On October 27th, Premier Campbell said people on welfare
would get some good news with respect to their shelter allowance,
if they held on for another four months plus whatever implementation
time would be announced in the February budget.
Between
October and February, BC will go through a cold, wet winter
with many of the most needy not being able to find shelter.

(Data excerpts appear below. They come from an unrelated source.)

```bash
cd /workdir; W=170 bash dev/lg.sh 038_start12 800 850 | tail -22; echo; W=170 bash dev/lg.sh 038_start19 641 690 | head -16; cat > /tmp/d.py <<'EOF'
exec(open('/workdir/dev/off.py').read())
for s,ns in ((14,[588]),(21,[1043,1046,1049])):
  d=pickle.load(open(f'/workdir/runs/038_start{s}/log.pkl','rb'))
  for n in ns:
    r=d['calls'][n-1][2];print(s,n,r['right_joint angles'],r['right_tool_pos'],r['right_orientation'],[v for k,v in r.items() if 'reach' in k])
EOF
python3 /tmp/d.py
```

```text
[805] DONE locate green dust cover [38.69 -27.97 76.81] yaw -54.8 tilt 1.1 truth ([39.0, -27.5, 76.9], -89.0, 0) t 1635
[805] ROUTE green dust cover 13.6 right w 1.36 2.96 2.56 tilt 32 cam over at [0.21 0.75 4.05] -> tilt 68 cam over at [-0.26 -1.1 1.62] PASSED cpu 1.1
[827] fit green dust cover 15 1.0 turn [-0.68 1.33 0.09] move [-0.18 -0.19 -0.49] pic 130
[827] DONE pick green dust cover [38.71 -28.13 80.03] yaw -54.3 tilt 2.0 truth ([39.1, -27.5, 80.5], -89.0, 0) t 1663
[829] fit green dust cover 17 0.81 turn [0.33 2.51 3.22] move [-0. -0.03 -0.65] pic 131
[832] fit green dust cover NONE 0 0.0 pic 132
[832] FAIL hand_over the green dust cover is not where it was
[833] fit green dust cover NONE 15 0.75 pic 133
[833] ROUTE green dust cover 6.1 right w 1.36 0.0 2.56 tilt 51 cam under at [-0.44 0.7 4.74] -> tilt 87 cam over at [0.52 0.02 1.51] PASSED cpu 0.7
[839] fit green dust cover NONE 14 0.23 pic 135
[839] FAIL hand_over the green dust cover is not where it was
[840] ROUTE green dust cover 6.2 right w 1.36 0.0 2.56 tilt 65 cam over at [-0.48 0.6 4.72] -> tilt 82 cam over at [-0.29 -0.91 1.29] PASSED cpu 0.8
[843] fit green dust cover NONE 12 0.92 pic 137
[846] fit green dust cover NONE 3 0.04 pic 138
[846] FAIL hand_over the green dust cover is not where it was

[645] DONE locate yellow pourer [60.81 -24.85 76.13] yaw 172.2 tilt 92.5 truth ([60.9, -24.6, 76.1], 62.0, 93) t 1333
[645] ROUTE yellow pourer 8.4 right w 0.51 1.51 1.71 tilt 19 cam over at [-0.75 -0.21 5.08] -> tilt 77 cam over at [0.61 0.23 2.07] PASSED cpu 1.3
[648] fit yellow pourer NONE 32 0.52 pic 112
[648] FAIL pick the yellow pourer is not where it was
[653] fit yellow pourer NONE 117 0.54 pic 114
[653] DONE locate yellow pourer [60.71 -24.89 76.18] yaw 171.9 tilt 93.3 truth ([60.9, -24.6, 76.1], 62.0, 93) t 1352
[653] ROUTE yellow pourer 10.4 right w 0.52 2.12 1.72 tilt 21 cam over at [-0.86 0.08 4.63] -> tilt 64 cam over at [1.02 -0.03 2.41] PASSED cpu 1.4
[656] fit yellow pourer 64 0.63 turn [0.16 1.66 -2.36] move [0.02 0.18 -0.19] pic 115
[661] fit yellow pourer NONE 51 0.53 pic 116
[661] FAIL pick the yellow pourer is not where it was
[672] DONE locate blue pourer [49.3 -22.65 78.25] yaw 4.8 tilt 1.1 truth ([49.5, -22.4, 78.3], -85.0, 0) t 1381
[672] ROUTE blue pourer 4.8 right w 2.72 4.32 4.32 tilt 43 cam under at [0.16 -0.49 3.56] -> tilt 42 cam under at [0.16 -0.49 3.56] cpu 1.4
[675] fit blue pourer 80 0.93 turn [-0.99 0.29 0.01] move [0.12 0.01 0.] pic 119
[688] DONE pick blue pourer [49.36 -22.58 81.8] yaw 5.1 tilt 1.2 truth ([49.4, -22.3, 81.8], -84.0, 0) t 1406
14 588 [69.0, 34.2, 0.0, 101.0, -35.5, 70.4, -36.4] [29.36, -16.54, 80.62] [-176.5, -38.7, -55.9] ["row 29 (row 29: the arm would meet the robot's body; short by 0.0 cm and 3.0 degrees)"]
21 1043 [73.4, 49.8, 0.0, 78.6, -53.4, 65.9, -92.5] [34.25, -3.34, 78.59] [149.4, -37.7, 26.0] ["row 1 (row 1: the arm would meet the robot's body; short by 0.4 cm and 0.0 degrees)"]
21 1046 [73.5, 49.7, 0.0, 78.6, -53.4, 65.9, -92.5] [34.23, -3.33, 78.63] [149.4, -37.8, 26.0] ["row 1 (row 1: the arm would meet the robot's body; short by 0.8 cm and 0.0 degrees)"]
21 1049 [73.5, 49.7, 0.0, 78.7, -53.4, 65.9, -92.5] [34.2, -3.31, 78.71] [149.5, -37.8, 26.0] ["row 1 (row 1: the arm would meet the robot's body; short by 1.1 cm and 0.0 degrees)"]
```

When the Campbell government came to power it announced
$1.5 billion in tax cuts the day it was sworn in, followed
by another $790 million in corporate tax cuts in its July
2001 mini-budget. Why can't it act with equal speed to help
people needing assistance, including those on the streets,
before the start of winter?
A 50%
increase in the shelter
allowance, about 40% of the total income assistance
budget, would cost less than the annual amount given in
tax cuts in 2001 to those making more than $250,000 per
year. It took less than a day to give an average tax cut
of over $20,000 per year to the most privileged, but it
will take more than four months for the Campbell government
to think about what it might to do help 135,000
people who depend on income assistance. The months of
delay will be months of real suffering for thousands of
people, some of whom you see on the street, but few of whom
you'll ever see at a ballot box.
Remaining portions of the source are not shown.